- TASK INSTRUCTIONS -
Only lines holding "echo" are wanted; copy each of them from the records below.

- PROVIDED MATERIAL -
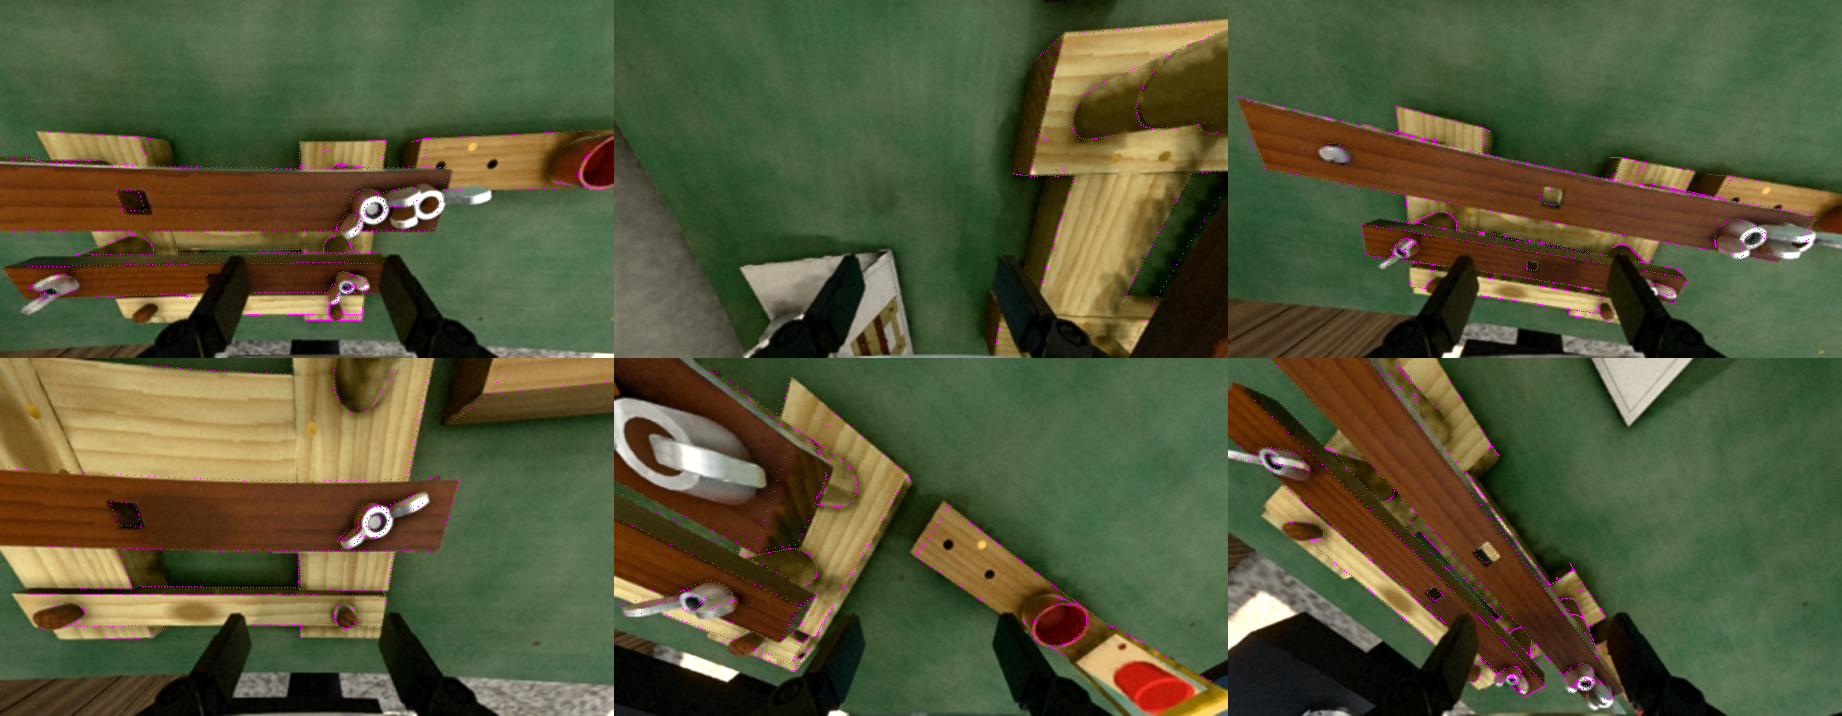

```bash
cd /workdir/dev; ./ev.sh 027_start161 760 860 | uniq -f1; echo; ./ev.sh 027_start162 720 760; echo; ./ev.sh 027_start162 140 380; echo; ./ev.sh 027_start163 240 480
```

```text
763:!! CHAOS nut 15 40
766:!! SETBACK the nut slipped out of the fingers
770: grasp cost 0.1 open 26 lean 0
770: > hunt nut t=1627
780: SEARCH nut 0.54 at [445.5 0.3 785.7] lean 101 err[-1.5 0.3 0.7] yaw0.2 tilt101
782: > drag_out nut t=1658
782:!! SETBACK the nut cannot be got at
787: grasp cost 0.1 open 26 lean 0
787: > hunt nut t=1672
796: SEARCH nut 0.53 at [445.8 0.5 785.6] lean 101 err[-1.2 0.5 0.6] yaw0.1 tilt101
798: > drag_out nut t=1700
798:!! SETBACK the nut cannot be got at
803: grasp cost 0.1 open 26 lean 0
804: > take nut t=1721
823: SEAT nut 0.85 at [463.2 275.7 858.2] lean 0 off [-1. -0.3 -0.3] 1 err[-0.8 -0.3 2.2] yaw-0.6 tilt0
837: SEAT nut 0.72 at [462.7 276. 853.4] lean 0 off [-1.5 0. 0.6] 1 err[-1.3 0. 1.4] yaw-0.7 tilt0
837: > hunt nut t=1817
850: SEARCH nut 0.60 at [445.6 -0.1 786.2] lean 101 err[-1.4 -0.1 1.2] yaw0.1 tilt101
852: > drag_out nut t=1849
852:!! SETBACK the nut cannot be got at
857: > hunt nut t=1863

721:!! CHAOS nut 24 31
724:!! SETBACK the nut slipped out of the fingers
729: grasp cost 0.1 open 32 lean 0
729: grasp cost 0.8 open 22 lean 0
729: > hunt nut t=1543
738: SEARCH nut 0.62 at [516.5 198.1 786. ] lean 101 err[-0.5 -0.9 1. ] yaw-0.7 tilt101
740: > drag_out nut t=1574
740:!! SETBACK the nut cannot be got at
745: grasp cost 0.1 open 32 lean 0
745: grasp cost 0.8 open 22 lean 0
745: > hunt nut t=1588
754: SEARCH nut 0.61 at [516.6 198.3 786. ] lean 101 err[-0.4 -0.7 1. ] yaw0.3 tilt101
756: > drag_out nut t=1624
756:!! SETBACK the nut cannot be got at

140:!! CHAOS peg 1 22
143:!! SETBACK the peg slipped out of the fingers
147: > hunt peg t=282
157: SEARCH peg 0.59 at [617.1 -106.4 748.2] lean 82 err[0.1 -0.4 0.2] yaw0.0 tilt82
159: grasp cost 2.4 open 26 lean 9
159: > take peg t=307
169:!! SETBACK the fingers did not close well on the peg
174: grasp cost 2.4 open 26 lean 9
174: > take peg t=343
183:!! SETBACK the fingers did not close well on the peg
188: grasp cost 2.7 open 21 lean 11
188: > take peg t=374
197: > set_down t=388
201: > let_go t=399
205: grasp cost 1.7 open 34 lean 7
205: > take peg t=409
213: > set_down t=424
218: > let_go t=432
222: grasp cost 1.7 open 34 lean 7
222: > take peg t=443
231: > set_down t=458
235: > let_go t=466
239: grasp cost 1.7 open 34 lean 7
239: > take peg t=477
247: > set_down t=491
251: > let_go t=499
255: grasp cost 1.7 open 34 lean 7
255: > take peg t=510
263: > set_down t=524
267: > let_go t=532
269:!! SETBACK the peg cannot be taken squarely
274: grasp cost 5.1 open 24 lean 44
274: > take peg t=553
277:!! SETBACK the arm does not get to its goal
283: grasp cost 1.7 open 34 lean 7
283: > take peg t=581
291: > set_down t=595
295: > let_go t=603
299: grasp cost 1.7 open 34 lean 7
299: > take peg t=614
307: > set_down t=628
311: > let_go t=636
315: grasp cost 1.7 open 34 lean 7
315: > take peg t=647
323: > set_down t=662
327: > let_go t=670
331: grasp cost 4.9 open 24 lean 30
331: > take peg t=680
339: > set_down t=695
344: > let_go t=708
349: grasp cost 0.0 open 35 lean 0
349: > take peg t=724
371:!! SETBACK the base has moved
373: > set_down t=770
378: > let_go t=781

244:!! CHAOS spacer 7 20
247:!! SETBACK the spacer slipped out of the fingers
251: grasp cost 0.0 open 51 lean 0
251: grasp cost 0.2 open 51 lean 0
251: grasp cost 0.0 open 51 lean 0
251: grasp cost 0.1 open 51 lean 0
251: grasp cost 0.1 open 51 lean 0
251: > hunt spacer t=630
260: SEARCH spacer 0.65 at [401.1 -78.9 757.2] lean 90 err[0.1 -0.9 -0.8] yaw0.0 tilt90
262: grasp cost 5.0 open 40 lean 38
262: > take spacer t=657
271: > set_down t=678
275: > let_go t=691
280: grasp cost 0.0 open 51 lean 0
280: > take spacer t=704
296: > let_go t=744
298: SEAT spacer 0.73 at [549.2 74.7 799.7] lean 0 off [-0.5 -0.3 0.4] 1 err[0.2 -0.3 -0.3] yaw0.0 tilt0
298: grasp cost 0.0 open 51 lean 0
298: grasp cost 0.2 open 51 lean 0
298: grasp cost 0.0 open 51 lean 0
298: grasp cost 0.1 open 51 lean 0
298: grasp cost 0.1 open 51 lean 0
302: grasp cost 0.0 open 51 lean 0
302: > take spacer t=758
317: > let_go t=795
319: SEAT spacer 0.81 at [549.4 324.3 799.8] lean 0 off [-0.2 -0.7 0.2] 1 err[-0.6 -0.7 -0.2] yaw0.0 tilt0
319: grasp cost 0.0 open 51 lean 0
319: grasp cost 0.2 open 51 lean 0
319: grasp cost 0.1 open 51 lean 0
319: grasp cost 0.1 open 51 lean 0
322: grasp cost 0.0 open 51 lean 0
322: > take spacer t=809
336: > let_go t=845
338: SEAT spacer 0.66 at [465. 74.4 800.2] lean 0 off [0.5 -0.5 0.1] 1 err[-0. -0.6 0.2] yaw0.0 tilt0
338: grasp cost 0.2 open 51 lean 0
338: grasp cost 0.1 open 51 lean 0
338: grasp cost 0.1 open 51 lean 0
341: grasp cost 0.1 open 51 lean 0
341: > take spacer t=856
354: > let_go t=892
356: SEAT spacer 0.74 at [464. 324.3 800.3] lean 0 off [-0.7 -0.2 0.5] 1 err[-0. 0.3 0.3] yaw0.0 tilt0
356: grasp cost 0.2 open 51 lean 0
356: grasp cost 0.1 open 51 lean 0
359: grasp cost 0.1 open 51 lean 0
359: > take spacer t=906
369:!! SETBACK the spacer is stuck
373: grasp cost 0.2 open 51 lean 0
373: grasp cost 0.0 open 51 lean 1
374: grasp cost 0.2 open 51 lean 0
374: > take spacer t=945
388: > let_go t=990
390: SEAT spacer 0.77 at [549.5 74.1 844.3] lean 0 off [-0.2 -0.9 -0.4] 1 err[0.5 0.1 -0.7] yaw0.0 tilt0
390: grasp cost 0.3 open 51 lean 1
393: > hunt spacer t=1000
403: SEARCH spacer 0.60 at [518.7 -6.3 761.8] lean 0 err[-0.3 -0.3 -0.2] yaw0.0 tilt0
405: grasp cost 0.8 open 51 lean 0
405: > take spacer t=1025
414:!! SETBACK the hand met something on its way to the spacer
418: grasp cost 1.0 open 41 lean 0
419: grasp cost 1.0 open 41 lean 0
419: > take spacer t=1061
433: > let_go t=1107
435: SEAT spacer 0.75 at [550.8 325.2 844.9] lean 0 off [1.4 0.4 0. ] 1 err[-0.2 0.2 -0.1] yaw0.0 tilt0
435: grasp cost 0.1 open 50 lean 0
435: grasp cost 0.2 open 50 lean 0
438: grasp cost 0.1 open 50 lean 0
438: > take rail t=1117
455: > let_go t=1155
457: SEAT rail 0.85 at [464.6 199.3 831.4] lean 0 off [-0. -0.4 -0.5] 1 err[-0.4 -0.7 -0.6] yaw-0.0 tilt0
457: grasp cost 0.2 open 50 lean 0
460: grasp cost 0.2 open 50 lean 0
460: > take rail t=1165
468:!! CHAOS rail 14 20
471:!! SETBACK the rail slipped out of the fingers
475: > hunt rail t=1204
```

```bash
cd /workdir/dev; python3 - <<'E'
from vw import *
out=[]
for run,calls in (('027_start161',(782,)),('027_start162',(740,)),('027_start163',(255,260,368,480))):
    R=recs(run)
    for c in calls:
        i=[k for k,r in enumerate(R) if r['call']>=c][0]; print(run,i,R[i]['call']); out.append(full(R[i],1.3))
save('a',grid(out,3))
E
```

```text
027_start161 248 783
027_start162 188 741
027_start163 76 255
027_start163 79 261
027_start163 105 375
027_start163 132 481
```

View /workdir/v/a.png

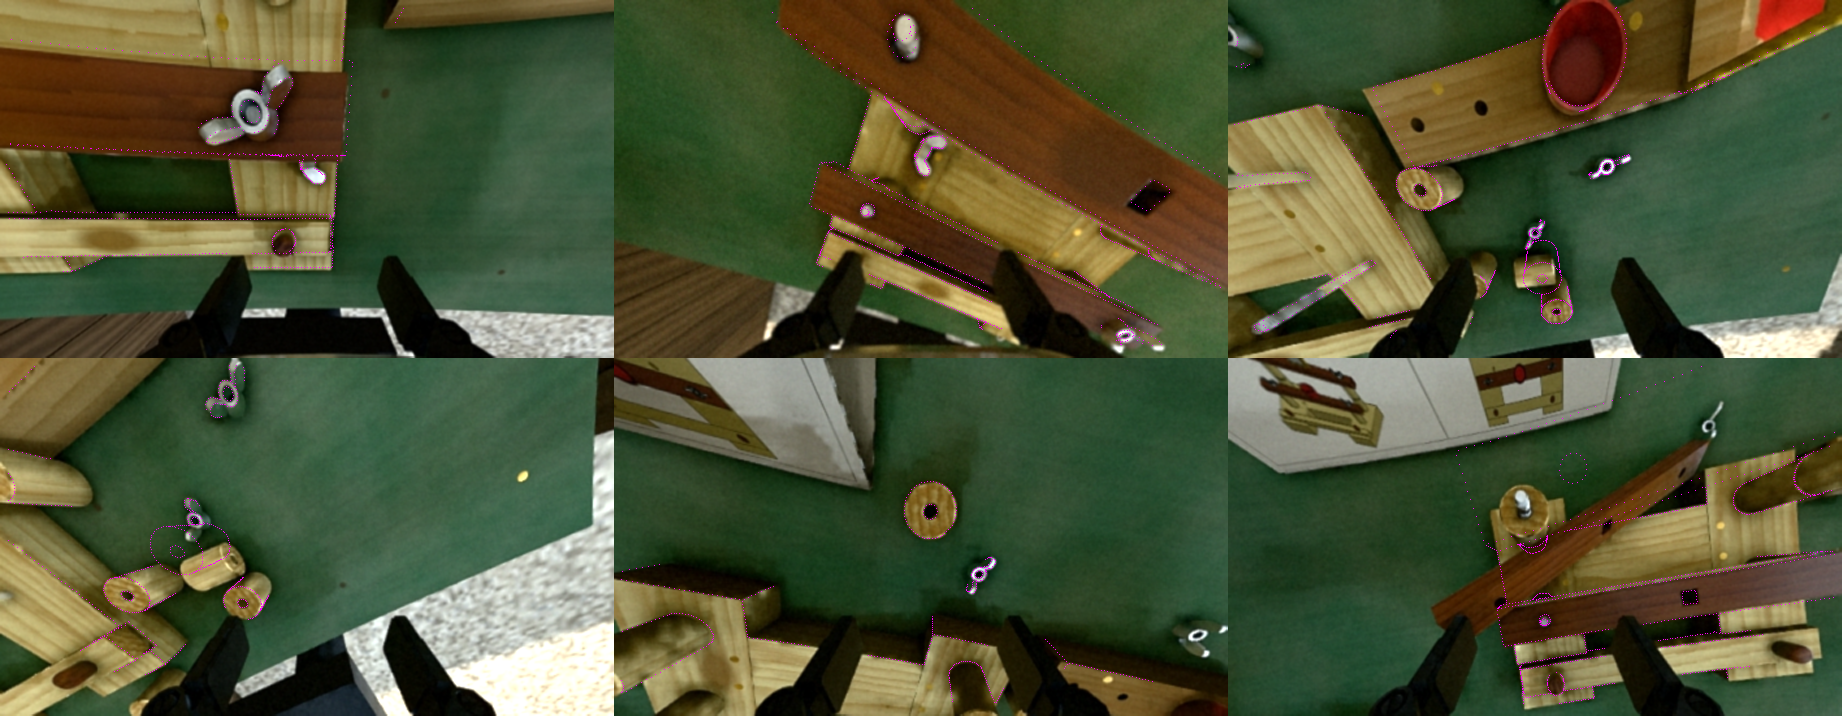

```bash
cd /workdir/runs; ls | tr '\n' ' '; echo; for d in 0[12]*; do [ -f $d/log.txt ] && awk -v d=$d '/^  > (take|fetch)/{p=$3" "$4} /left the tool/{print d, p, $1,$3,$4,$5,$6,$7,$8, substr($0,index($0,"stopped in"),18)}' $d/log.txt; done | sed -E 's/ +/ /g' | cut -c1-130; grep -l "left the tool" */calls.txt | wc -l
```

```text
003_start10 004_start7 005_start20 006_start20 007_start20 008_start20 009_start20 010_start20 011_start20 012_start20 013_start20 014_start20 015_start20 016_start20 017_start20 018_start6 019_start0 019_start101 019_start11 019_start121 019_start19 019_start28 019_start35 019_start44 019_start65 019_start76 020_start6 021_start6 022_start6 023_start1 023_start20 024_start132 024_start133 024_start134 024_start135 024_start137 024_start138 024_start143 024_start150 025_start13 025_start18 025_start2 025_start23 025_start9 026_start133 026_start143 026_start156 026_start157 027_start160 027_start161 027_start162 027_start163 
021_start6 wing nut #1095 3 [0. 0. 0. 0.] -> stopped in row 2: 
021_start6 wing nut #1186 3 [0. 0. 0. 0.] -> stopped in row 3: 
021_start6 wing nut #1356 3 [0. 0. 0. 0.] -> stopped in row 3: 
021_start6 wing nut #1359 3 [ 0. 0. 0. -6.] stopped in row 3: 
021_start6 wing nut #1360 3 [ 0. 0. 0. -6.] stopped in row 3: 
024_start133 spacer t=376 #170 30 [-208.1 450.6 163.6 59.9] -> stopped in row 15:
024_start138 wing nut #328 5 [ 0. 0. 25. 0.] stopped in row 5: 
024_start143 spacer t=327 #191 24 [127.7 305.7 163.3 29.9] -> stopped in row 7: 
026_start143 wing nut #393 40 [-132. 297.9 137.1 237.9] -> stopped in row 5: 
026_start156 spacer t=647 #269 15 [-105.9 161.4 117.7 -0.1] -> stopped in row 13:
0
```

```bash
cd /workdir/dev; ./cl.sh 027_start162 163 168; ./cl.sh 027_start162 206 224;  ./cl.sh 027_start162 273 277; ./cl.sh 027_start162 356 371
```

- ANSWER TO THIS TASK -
cd /workdir/dev; ./ev.sh 027_start161 760 860 | uniq -f1; echo; ./ev.sh 027_start162 720 760; echo; ./ev.sh 027_start162 140 380; echo; ./ev.sh 027_start163 240 480
cd /workdir/runs; ls | tr '\n' ' '; echo; for d in 0[12]*; do [ -f $d/log.txt ] && awk -v d=$d '/^  > (take|fetch)/{p=$3" "$4} /left the tool/{print d, p, $1,$3,$4,$5,$6,$7,$8, substr($0,index($0,"stopped in"),18)}' $d/log.txt; done | sed -E 's/ +/ /g' | cut -c1-130; grep -l "left the tool" */calls.txt | wc -l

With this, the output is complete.